I have successfully completed the first 2 weeks of the 12 week Body For Life challenge. I have been struggling with designing the perfect workout for my weight days as I am limited on what exercises I can perform without a gym or gym equipment but getting a darn good workout none the less. My biggest challenge is making sure I am eating 6 times a day and since I generally hate breakfast I have a hard time starting my day off right. I think I may switch it up and add a scoop of protein shake to my morning coffee, workout and then have breakfast.
I just got an elliptical so I will be able to add in the intense cardio plan.
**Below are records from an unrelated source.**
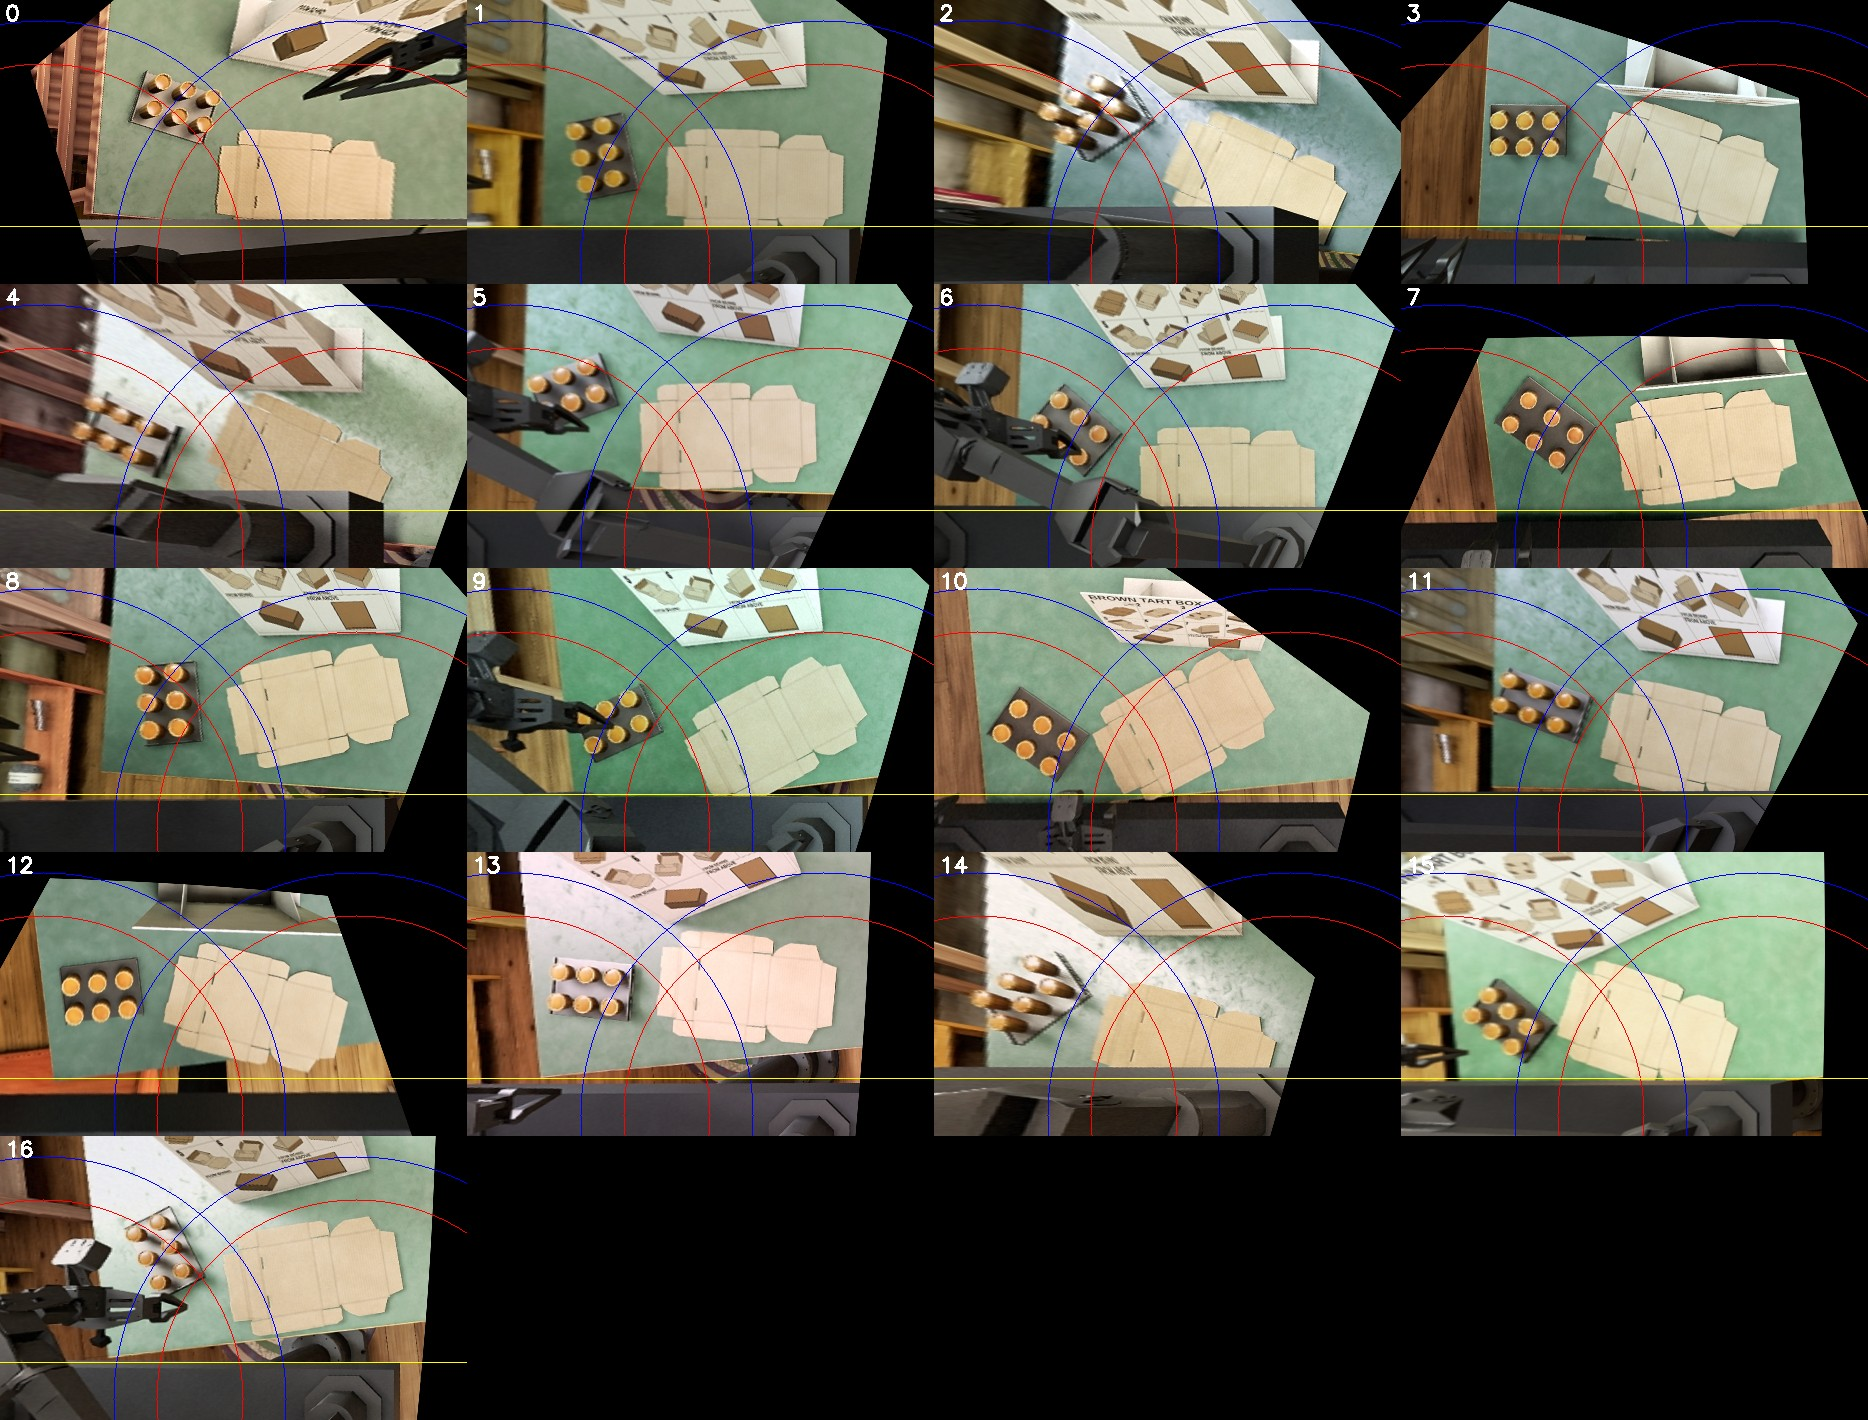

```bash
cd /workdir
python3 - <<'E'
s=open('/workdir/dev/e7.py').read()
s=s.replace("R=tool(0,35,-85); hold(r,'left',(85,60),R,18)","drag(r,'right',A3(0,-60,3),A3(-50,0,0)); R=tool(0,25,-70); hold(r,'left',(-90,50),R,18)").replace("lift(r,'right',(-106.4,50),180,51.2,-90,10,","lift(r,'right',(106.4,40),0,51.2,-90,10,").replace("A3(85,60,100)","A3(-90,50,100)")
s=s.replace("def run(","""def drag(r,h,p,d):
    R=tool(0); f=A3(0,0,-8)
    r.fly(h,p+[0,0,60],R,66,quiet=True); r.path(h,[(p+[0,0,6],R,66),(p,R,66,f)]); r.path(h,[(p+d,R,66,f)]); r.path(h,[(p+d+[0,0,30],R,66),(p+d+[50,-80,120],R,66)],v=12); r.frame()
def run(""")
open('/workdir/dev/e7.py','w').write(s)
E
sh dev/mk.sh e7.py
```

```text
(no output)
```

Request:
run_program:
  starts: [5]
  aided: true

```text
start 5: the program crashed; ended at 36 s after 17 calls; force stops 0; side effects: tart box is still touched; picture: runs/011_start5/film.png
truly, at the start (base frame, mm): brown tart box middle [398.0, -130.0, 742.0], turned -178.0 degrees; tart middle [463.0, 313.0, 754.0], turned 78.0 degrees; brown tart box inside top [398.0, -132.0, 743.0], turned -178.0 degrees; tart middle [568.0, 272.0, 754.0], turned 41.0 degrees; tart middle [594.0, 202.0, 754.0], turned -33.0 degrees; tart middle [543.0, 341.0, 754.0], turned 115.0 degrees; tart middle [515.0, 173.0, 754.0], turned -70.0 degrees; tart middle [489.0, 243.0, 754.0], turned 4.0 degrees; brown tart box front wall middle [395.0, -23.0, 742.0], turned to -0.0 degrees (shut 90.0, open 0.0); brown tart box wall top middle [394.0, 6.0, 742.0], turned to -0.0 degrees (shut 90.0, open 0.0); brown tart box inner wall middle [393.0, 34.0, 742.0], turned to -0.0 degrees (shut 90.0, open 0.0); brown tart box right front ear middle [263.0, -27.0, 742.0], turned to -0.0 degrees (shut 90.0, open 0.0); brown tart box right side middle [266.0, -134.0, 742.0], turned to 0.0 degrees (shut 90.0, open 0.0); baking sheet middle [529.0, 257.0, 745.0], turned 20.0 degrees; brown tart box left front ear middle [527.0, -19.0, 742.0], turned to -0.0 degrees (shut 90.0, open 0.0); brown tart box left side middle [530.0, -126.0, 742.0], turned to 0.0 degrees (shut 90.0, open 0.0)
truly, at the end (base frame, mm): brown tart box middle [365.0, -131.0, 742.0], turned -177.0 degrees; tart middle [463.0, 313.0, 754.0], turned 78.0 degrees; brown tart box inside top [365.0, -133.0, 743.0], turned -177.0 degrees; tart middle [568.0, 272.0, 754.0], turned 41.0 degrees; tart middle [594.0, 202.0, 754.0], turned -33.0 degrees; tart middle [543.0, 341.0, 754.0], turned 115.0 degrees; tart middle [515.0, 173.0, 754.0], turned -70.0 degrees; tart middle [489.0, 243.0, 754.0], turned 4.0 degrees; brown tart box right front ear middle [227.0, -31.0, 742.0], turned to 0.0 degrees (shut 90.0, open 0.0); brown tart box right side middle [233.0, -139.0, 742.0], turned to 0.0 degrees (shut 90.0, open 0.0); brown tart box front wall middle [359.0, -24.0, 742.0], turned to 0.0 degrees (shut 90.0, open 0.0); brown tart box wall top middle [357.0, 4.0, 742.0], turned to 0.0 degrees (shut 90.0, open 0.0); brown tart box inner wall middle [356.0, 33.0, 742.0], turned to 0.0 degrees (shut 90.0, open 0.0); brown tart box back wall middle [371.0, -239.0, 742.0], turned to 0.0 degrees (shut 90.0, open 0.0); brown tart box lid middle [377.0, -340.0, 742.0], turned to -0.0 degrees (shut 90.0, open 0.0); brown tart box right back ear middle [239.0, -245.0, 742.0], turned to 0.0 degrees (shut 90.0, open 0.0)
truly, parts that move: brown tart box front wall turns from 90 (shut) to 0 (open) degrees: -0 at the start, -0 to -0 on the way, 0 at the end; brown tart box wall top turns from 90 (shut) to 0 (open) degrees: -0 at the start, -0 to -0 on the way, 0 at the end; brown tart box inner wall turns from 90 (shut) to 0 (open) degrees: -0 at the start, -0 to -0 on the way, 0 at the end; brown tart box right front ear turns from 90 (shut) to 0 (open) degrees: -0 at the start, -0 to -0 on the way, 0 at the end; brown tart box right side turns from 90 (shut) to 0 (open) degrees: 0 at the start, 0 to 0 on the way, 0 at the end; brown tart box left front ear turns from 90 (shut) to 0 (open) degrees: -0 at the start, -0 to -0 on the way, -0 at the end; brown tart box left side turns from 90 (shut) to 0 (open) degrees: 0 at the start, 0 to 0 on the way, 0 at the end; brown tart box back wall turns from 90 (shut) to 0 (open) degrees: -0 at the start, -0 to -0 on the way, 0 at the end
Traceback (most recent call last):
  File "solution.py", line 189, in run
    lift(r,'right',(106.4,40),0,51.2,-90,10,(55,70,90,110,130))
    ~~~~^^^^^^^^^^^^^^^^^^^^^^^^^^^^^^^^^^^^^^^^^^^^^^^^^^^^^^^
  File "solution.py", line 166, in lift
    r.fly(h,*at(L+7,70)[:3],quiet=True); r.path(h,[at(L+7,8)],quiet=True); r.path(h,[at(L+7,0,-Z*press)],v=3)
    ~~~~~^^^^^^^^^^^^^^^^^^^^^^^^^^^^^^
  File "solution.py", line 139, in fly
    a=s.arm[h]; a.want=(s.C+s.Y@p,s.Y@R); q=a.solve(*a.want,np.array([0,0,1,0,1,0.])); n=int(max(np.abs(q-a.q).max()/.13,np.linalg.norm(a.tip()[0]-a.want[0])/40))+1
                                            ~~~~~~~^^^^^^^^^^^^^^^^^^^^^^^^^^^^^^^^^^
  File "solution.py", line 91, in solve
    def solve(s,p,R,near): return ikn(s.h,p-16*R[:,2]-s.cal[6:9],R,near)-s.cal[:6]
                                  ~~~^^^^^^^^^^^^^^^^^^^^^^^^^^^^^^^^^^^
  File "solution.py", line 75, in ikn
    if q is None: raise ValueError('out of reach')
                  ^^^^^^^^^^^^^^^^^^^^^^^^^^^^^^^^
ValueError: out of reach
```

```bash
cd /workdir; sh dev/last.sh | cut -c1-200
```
To add to my overall body fitness (and just for the pure fun of it!) I have started hooping. This is the most fun I have had in awhile and it's very addicting. I am loving learning how to move the hoop around, do tricks, dance. It really is a full body workout + cardio! I am trying to limit myself to hooping only on my cardio days but now that the kids are also getting in to it I want to hoop everyday!
I had weigh in this morning and I am not sure I like what I saw. 129.2lbs. Ermm huh? I am hoping it's just muscle built but this has been the ongoing battle, lose 3 lbs gain 2 back. Part of me really wants to toss the scale and only weigh in once per month but the other part of me obsessively checks my weight 1-2 times a day and can't seem to let go. Why the obsession with what's on the scale when I know that isn't what really matters? I seem to have fallen into that weight trap and I don't like it not one bit.